The Pendulum
One of the interesting features of our political debate today is how, increasingly, those on the Right are the idealists and those on the Left and center are defenders of traditional political values. In this reversal of roles, the Right has very comfortably adopted the high moral tone used by progressive activists in decades past, while liberals – speaking for myself at least – are having a somewhat harder time coming to grips with our inner Goldwaters.
Nowhere is this more evident than with the situation in Iraq. Since it now appears increasingly certain, despite hysterical spinning and sputtering denials, that Saddam possessed far fewer means of creating, much less deploying, weapons of mass destruction than even the fiercest critics of the war would have estimated, Bush’s post-facto case relies increasingly on two novel justifications.
The first is the “Saddam is a bad guy” argument. This is true as far as it goes. He was clearly a sick thug and a terror to his people. They, if not we, are probably better off without him unless things continue to go down the toilet during the occupation and post-occupation. Now there is precedent for foreign intervention in the name of humanitarian causes: Haiti, Bosnia and Kosovo during Clinton’s watch, Somolia and Panama (maybe) under the first Bush, Vietnam’s invasion of Cambodia to topple Pol Pot in the late 70s (a move feverishly opposed by the United States, incidentally). Every one of these actions, however, was undertaken to stop an acute crisis in progress that threatened to draw the neighboring region into wider conflict. They were limited in scope, generally undertaken with international support, and, incidentally, were not a drain on American resources at a time when there were other significant priorities.

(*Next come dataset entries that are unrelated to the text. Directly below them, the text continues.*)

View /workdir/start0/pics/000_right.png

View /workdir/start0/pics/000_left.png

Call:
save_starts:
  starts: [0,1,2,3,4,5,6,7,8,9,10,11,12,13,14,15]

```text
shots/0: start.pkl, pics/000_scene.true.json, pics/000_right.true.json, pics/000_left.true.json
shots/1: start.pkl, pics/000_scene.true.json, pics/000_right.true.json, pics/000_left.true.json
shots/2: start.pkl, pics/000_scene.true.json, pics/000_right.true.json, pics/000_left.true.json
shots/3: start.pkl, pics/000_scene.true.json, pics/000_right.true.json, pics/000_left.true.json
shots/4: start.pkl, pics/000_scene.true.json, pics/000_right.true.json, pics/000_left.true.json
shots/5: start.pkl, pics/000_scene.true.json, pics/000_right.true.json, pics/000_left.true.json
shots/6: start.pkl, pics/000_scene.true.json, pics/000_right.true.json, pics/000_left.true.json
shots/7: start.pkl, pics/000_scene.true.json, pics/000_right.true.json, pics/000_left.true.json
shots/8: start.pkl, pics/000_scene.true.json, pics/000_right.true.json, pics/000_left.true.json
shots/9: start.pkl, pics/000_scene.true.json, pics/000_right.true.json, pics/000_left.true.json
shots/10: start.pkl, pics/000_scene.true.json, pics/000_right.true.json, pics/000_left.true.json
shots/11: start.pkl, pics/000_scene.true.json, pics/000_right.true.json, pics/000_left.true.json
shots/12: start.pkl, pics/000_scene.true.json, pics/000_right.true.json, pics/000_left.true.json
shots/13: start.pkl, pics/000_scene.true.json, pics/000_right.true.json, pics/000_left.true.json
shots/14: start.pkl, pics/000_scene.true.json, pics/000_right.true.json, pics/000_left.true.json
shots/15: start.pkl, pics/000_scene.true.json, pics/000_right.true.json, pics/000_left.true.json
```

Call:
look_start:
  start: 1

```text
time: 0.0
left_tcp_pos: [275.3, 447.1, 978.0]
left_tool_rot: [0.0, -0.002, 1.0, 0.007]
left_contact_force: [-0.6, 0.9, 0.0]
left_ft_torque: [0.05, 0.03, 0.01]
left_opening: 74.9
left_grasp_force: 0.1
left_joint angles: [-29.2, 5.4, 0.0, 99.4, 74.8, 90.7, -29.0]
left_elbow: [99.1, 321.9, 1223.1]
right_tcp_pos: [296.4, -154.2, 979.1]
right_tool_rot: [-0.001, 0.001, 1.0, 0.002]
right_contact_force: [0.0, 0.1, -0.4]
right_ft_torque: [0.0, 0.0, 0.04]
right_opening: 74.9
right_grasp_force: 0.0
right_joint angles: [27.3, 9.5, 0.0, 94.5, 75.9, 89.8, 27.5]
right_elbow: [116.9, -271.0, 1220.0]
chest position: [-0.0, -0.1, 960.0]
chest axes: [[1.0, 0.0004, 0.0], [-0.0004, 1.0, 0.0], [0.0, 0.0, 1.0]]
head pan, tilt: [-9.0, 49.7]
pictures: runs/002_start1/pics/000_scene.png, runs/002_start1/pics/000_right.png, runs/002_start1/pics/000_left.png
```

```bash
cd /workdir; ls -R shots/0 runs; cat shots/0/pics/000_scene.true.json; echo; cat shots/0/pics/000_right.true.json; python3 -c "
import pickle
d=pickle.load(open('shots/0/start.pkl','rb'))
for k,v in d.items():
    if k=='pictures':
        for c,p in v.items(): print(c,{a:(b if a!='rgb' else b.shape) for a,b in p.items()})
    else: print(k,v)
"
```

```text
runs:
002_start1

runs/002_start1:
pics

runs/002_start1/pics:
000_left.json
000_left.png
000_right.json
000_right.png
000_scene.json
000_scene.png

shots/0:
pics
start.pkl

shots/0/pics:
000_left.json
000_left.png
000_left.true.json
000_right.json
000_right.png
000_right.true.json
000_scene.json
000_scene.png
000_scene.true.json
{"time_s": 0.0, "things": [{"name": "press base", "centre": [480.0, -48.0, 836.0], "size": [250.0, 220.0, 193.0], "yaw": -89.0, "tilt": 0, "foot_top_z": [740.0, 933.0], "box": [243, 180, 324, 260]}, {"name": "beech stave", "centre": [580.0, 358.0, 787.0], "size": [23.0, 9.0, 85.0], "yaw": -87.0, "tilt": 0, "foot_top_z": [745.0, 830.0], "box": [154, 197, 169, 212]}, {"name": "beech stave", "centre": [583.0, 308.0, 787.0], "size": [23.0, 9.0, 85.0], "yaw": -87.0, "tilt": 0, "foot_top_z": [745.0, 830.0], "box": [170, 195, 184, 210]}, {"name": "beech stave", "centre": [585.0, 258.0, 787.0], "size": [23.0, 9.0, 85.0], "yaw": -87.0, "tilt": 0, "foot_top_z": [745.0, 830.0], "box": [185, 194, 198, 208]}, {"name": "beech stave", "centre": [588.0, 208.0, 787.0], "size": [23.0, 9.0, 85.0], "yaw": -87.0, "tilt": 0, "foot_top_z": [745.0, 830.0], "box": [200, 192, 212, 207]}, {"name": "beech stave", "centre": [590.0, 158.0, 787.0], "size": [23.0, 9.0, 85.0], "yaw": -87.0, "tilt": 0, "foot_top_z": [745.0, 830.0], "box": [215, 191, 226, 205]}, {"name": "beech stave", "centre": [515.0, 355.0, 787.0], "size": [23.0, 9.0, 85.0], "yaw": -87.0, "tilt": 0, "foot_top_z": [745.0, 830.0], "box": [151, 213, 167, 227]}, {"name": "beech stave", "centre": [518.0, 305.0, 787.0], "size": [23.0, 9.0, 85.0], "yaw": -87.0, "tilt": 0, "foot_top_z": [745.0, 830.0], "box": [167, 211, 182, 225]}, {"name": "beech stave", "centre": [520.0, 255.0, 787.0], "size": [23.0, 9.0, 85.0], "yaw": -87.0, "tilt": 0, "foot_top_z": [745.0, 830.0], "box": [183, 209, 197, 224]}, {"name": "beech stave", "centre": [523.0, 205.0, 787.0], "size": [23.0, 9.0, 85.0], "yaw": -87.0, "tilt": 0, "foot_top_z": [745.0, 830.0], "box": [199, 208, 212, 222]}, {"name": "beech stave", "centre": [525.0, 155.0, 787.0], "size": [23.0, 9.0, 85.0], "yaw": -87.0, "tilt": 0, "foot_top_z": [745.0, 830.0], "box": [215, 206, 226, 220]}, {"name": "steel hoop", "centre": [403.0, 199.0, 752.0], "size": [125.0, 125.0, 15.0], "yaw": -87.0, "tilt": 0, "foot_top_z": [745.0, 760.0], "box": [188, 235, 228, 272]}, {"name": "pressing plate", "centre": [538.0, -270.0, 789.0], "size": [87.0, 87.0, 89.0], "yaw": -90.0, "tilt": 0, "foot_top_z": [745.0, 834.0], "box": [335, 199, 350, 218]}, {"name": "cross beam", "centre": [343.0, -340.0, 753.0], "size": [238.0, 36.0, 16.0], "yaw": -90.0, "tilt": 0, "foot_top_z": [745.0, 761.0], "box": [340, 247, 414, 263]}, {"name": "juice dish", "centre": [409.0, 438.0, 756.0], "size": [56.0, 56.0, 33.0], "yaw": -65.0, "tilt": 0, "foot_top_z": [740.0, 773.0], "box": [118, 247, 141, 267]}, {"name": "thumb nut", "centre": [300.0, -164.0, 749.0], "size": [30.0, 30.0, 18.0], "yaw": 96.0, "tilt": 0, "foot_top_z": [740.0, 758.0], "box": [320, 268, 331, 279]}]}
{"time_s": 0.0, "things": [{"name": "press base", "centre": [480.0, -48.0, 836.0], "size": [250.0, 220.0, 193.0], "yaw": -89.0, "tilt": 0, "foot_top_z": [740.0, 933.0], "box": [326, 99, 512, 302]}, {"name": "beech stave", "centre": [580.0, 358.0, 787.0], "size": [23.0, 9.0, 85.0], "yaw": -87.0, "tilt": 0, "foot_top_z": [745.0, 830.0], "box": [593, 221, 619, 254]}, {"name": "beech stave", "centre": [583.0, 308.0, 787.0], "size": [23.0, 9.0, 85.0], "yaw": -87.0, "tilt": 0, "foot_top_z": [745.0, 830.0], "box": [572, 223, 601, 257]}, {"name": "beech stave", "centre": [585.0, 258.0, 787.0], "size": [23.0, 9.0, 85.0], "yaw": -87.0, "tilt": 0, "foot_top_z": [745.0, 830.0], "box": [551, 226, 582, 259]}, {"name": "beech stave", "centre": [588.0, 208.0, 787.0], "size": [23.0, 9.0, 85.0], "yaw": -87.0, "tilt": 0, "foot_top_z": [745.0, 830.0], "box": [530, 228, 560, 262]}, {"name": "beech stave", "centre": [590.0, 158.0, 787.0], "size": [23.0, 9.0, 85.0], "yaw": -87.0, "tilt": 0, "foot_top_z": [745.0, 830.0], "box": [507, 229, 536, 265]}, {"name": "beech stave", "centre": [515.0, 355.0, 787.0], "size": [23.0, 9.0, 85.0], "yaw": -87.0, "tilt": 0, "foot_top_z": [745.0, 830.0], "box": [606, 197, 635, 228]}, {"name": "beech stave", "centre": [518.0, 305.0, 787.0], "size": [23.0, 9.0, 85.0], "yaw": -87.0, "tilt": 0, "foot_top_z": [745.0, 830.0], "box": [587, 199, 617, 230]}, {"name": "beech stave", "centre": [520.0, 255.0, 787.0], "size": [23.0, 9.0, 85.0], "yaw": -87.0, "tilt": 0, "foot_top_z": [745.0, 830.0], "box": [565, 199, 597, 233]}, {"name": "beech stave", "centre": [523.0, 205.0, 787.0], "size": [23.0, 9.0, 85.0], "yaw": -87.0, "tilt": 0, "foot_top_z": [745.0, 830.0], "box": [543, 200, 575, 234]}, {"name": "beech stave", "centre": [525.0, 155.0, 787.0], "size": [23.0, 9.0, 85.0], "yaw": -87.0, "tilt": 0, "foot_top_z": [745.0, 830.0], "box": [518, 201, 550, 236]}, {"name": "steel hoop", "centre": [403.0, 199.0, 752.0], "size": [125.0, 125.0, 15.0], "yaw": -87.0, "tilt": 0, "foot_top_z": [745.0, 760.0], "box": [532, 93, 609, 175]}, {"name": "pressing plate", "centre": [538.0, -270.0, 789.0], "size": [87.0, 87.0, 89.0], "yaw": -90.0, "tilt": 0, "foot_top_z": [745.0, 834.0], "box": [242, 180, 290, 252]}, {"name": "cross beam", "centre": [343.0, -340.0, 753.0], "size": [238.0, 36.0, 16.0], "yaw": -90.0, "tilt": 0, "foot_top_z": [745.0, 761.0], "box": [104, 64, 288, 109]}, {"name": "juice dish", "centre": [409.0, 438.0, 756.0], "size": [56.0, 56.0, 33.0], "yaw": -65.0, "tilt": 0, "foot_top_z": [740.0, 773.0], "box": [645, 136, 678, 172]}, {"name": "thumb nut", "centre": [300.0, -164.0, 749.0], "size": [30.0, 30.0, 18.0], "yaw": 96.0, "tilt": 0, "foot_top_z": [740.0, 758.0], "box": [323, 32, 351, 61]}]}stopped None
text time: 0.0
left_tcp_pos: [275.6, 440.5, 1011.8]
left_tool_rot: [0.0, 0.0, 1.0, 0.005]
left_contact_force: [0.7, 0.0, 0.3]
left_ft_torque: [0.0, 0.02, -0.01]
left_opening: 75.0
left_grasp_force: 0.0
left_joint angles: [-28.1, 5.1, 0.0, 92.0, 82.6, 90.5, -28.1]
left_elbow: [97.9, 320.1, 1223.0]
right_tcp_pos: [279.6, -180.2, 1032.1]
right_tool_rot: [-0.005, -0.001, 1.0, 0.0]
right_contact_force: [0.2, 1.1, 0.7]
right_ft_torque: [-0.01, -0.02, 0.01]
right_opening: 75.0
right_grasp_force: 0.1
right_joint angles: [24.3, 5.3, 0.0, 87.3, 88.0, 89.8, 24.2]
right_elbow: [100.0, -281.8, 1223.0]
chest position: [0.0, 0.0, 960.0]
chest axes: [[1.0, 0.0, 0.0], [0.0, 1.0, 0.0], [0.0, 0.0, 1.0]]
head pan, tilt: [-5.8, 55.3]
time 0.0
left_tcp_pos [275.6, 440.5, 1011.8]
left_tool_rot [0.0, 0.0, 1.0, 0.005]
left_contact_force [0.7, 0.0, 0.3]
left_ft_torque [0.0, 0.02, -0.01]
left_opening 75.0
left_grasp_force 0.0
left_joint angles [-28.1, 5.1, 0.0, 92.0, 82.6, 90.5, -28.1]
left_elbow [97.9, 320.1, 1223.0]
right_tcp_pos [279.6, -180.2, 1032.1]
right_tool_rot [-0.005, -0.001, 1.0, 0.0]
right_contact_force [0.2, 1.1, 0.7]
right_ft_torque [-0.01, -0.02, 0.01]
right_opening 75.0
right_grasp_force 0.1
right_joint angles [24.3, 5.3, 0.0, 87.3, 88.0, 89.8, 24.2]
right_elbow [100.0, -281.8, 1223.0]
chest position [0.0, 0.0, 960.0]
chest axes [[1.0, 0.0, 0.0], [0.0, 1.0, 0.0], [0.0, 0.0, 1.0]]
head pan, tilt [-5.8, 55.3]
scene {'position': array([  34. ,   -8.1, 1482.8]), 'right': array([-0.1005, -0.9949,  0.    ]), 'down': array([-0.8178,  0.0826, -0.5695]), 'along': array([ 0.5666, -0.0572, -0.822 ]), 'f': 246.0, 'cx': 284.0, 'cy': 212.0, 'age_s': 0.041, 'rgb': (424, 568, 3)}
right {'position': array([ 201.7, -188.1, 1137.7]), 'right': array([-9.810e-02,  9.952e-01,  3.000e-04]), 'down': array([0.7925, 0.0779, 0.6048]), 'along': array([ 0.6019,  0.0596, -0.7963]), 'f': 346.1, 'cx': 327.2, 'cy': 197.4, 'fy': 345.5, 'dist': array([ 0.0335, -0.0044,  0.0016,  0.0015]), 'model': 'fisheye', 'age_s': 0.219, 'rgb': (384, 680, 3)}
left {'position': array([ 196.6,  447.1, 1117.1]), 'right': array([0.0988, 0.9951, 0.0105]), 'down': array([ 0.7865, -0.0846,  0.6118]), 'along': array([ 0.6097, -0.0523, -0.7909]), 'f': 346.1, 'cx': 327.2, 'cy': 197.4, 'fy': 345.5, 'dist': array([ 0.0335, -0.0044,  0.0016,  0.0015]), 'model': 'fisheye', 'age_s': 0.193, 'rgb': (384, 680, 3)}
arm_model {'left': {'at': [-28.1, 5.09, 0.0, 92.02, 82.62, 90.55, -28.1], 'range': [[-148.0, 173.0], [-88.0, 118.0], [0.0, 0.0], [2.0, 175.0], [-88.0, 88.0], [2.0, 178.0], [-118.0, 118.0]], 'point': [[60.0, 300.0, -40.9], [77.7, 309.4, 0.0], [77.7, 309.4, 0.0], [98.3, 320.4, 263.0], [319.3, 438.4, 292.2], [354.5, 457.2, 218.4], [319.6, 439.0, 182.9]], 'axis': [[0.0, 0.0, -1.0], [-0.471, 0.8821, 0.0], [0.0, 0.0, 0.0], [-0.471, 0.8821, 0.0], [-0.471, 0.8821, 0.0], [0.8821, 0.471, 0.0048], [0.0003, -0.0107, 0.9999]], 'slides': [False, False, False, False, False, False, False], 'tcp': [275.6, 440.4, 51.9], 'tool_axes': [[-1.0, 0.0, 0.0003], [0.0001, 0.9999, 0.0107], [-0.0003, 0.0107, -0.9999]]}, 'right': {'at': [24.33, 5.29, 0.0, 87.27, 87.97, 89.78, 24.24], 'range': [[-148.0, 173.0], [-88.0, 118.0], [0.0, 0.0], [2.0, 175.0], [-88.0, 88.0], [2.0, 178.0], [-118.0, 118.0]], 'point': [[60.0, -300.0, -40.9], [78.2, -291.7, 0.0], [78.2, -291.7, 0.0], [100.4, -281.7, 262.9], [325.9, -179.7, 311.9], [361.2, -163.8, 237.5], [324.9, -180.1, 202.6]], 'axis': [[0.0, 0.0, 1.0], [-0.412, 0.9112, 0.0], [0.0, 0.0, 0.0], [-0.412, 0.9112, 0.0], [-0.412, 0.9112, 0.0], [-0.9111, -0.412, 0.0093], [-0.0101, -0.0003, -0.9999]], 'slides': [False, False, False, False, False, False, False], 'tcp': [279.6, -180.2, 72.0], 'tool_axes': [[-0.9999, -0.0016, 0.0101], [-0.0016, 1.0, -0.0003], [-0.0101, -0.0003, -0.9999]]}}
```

The idea that it is justified to unilaterally launch a full-scale unprovoked war with no pre-existing crisis conditions purely on human rights grounds is a proposition that would make even Jimmy Carter blush. And yet, those who question the altruistic intentions of toppling Saddam strictly because of his brutality are accused of being "soft on tyranny." Even if we take this argument at face value – which we shouldn’t, because it’s utterly bogus and pretextual – there is a principled position that suggests that it is irresponsible and unfeasible to unilaterally commit American forces to overthrow any regime that doesn’t get a clean bill of health from Amnesty International. Such a position used to be called “conservative” in that it was both cautious and realistic. Interesting how the poles have shifted.
The second argument is even more visionary. This is the “make the Middle East safe for democracy” line. It’s true that in several cases, the victors in war were successful in imposing something resembling democratic governments on defeated powers whose previous regimes were autocratic. But in no case was the war undertaken in the first place for those reasons (and in no case were those countries in the Middle East). Occupation and the reconstitution of foreign governments was a task forced upon the United States and others as a result of having defeated aggressive powers in the course of pitched battles. It’s not something even Woodrow Wilson would have signed up for as a project on its own merits.
But again, to justify the colossal blunder of the Iraqi adventure, the Right tries hard to side with the angels, painting those opposed to this line as hopeless pessimists at best and anti-democratic cultural bigots at worst. Everyone wants democracy, right? So a war to extend democracy is a good thing. And again, it’s left to the progressives and centrists to play the stern parent and raise the troubling questions about imposing democracy and “freedom” on people who were, on their own, content to live under one corrupt and autocratic regime after another back into the mists of history, simply to indulge our own moral, economic and geopolitical fantasies.
This, by the way, from the party that, within living memory, elected Richard Nixon and George H. W. Bush and lionized Henry Kissinger – all of whom now shine as beacons of good sense and responsibility in the face of this. It’s not a matter of being pro-democratic, I’m sure they would say; it’s a matter of doing what’s possible and realistic with the maximum odds of success. America is a powerful country with a powerful vision of freedom to inspire the world, but we’re not omnipotent and there’s something fundamentally flawed with the notion of imposing our values at the point of a gun. Funny, it used to be called “conservative” to not roll the dice with American troops and credibility on fools’ errands.
In the sixties, the radical left was not content to work within the system. They wanted to remake the world according to new rules. It’s an appealing fantasy. But if there’s one thing the 20th century has taught us, it’s to distrust revolutionaries. Institutions and interests persist for a reason. When it’s time for them to change, they die a natural death – eaten through from within by their own flaws and contradictions. Sometimes they over-reach and are brought down through contact with external factors that are more vibrant and strong. Progress, material betterment and the spread of freedom all happen, but it’s an organic process – nurtured through changing consciousness, education, growing ambitions and aspirations. Hurrying it along through violence only produces hideous distortions, as revolutionary fervor fades and old habits of dark human nature replant themselves in new, untilled earth.
All of this is the wisdom of true conservatism. It has a lot to teach us, as even this Howard Dean Democrat is happy to confess. Too bad those who call themselves “conservative” have decided to abandon it for the folly of radical idealism. Radicalism ill-suits their temperaments; but worst of all, it ill-suits the interests of the real world.